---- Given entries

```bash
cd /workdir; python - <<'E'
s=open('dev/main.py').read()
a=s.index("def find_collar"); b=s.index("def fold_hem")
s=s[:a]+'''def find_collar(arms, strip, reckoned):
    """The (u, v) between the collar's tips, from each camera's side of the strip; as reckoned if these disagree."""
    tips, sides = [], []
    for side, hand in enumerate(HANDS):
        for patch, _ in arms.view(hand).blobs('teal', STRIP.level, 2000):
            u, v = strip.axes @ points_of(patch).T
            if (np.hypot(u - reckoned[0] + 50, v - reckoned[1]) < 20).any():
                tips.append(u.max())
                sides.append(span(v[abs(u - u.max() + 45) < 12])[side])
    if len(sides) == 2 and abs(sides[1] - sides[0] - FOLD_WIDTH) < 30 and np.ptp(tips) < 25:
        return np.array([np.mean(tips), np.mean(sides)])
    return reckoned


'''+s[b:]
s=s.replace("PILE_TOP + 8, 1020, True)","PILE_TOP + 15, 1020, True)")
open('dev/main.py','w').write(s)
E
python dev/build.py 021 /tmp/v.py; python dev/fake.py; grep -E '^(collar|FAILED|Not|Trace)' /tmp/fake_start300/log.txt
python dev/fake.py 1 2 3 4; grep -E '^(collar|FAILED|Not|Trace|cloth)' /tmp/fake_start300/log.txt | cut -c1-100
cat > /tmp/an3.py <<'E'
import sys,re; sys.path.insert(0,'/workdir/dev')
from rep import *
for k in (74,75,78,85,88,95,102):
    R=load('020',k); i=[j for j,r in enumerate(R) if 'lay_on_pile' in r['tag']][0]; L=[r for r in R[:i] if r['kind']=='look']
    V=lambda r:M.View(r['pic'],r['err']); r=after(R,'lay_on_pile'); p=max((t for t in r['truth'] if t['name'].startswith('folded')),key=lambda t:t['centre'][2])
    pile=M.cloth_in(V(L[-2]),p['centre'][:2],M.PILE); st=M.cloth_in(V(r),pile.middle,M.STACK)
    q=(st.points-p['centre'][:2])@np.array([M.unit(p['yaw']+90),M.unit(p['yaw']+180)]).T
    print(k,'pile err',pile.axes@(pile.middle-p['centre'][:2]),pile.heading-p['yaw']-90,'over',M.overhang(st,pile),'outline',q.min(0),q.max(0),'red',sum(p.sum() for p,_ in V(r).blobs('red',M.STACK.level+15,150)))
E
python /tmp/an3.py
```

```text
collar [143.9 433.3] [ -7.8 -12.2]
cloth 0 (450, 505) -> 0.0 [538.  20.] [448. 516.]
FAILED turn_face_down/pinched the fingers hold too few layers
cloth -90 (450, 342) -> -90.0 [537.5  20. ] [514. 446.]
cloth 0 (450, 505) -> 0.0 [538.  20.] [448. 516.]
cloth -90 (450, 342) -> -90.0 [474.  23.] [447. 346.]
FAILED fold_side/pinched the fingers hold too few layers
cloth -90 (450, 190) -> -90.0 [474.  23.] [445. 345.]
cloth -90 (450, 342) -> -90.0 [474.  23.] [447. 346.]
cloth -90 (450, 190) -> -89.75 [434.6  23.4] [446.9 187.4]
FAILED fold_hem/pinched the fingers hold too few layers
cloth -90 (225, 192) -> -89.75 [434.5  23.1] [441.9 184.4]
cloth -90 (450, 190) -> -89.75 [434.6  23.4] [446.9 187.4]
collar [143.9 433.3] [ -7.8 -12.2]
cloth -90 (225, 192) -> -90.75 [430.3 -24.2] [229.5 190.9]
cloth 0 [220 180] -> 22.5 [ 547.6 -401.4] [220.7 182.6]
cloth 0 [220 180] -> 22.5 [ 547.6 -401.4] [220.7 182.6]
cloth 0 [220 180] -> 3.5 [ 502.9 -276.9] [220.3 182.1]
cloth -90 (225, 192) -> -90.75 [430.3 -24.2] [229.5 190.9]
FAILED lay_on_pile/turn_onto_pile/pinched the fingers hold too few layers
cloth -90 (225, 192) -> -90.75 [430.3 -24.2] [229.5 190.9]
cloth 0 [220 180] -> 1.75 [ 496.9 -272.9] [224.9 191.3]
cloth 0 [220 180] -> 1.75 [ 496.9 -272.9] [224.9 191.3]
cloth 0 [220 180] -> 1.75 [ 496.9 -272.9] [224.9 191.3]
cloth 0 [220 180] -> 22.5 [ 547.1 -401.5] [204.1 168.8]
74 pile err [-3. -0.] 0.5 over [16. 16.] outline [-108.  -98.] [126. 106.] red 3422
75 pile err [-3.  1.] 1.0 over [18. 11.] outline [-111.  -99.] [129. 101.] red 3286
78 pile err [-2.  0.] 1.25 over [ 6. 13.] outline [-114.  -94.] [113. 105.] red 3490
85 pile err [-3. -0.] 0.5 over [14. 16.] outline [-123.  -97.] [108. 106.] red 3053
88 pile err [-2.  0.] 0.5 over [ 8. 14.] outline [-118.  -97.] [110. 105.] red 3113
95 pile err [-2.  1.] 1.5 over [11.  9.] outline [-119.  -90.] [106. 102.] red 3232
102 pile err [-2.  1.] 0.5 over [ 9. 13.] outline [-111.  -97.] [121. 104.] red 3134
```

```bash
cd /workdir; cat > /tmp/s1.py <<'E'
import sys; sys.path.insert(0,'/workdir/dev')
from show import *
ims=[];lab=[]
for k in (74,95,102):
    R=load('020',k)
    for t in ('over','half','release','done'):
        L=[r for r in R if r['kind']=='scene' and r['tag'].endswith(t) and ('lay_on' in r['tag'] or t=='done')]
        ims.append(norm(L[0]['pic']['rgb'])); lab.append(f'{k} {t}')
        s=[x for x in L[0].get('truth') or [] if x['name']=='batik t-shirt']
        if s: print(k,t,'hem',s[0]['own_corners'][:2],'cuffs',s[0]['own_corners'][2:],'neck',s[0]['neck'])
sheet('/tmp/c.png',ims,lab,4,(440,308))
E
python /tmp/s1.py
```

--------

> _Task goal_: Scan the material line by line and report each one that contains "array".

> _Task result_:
        return np.array([np.mean(tips), np.mean(sides)])
    q=(st.points-p['centre'][:2])@np.array([M.unit(p['yaw']+90),M.unit(p['yaw']+180)]).T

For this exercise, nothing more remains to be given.